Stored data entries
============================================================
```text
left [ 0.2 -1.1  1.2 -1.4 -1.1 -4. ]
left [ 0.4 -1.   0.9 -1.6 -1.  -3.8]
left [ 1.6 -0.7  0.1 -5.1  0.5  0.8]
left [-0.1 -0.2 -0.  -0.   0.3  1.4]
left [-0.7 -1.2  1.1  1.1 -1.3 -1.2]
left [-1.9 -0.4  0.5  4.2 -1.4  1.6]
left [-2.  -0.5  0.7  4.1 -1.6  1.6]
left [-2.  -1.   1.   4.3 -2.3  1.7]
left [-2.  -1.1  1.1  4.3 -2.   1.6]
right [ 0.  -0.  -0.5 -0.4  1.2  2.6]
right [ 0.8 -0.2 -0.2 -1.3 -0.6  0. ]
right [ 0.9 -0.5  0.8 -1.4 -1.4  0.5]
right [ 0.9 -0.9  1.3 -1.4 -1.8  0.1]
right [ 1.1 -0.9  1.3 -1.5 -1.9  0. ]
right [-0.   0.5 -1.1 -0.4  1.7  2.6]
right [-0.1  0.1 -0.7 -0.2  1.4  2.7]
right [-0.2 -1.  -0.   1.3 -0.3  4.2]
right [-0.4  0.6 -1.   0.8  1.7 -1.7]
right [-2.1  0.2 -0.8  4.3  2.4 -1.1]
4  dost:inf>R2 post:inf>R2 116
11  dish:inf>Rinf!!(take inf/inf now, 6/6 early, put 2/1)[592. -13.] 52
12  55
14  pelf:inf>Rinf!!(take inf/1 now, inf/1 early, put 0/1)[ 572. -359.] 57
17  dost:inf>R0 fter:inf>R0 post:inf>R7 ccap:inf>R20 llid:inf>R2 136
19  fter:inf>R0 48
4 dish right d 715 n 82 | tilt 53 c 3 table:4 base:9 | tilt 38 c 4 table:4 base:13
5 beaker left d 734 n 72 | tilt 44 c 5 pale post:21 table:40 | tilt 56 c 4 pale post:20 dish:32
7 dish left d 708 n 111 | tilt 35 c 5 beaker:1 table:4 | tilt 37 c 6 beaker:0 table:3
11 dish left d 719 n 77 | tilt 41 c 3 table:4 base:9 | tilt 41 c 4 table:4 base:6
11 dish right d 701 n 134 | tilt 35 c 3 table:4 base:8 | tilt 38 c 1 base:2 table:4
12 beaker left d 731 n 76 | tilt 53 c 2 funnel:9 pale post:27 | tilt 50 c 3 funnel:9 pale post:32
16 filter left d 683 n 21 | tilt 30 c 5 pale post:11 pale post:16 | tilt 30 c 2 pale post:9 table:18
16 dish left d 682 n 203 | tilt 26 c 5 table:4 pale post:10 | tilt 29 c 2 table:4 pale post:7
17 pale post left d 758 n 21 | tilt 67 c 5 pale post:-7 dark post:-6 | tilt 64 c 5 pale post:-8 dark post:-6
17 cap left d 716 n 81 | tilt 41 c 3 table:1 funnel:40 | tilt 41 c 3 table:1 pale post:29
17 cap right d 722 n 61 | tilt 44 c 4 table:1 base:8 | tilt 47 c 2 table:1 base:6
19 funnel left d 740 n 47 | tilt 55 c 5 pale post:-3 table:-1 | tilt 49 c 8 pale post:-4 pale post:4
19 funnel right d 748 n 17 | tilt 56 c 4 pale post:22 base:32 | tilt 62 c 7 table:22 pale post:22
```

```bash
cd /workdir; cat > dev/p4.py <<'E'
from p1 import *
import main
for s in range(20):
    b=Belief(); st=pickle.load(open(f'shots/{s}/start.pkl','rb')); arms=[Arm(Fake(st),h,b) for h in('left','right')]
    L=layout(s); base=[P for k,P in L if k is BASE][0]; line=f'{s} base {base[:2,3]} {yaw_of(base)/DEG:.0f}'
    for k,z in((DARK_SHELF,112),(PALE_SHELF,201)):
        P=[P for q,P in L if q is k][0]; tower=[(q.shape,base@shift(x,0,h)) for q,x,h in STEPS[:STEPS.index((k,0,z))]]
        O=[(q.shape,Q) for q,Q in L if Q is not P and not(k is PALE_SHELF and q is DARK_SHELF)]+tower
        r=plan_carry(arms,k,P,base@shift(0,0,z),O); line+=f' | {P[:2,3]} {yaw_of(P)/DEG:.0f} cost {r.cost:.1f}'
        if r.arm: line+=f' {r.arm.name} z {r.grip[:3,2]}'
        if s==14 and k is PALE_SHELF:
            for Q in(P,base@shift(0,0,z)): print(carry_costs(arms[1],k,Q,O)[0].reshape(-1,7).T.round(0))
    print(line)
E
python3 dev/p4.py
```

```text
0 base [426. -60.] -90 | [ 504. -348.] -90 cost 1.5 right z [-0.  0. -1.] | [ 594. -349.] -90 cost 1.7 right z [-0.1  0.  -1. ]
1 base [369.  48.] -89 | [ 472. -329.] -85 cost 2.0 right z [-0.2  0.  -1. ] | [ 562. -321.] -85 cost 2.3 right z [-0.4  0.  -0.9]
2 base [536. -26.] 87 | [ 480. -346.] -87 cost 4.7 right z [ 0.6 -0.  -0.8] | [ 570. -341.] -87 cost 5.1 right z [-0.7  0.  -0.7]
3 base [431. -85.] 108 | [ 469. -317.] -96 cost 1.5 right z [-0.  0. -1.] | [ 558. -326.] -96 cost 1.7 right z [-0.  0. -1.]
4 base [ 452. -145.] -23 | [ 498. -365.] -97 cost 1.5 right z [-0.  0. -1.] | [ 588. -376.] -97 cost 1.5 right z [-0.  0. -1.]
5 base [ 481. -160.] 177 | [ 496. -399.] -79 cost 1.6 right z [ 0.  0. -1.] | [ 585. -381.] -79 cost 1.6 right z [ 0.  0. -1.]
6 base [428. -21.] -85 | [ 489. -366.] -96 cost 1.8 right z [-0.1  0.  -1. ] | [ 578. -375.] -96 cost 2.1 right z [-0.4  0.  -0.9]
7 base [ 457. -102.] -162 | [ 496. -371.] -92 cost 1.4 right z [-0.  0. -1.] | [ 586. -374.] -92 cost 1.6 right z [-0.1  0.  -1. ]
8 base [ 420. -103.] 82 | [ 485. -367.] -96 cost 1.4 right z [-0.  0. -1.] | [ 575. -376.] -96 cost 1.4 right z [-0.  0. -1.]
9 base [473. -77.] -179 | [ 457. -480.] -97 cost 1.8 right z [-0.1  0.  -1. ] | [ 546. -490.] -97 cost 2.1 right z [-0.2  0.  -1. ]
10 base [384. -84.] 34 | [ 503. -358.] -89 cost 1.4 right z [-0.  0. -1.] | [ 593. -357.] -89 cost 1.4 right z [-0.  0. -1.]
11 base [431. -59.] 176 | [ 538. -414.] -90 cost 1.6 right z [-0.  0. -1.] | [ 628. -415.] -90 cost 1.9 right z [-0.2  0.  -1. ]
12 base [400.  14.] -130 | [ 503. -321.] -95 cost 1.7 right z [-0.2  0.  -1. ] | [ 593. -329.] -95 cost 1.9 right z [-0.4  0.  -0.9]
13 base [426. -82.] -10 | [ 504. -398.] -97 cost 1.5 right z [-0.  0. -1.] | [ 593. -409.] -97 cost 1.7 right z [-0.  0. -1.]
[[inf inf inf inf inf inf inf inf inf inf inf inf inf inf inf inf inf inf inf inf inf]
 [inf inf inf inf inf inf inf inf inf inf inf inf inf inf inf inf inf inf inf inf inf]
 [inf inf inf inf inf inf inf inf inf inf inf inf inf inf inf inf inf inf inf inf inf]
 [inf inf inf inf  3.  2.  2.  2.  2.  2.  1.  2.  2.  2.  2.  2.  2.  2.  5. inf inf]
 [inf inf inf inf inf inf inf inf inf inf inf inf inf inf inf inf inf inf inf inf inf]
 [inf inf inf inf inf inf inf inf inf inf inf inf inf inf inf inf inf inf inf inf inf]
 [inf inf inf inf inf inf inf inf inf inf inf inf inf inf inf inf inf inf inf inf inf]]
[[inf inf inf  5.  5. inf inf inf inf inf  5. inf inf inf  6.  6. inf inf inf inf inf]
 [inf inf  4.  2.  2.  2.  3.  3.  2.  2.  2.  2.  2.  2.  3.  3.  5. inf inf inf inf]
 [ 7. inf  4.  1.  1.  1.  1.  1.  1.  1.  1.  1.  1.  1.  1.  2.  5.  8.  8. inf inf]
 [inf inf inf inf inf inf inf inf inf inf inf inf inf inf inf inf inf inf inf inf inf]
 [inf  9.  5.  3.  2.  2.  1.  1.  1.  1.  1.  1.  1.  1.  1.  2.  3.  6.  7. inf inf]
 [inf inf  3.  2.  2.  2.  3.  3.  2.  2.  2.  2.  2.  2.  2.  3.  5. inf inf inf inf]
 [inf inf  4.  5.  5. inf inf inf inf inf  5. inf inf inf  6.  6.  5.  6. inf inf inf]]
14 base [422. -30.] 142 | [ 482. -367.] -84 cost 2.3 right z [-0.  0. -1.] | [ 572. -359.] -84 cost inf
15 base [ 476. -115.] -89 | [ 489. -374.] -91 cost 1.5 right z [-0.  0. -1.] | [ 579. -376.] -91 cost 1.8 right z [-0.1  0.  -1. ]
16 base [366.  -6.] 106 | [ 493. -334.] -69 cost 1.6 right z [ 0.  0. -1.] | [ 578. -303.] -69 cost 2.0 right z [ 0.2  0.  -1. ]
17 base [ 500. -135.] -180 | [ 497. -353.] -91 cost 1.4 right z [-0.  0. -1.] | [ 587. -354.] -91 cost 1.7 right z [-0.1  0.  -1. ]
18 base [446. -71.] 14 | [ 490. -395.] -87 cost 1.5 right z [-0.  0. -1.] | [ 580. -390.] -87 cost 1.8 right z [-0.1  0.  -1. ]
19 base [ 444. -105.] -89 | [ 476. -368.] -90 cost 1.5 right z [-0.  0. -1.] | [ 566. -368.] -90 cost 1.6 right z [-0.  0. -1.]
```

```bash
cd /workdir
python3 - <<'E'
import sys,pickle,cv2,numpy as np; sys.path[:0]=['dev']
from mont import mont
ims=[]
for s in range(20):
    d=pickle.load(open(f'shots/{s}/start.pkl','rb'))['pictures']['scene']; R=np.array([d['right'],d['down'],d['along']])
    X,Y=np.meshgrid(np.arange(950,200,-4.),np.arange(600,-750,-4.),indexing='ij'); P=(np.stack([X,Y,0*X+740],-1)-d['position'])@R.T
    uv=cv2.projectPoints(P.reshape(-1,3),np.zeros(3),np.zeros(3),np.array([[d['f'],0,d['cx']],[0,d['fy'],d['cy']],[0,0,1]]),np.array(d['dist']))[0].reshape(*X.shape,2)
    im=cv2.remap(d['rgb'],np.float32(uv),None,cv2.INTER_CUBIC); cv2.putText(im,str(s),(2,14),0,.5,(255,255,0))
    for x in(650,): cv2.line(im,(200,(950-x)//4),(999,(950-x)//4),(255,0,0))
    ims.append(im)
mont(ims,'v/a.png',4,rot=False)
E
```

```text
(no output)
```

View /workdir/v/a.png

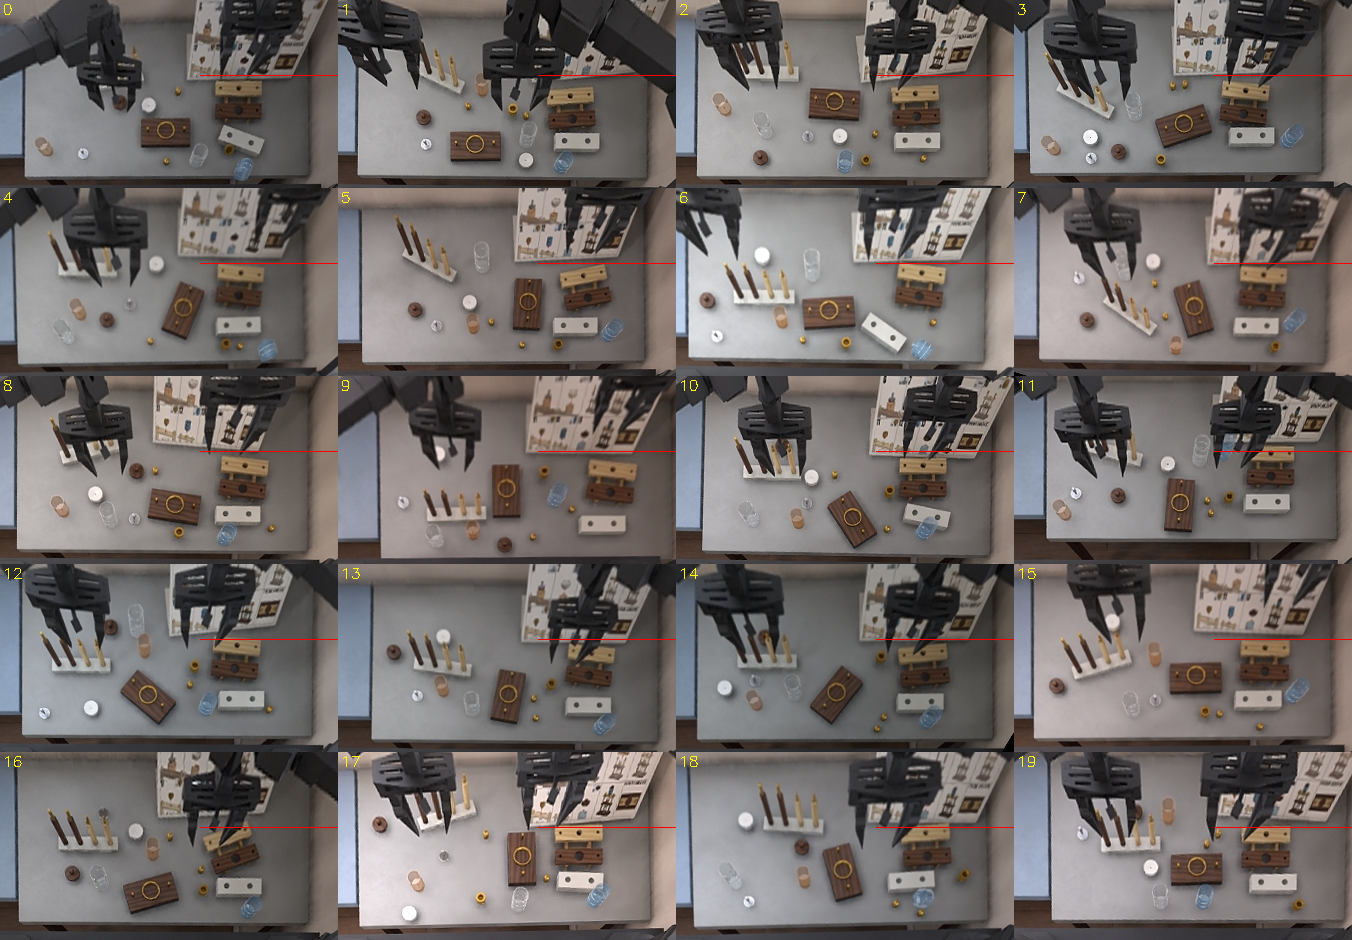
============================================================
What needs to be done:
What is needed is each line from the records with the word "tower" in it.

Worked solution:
        P=[P for q,P in L if q is k][0]; tower=[(q.shape,base@shift(x,0,h)) for q,x,h in STEPS[:STEPS.index((k,0,z))]]
        O=[(q.shape,Q) for q,Q in L if Q is not P and not(k is PALE_SHELF and q is DARK_SHELF)]+tower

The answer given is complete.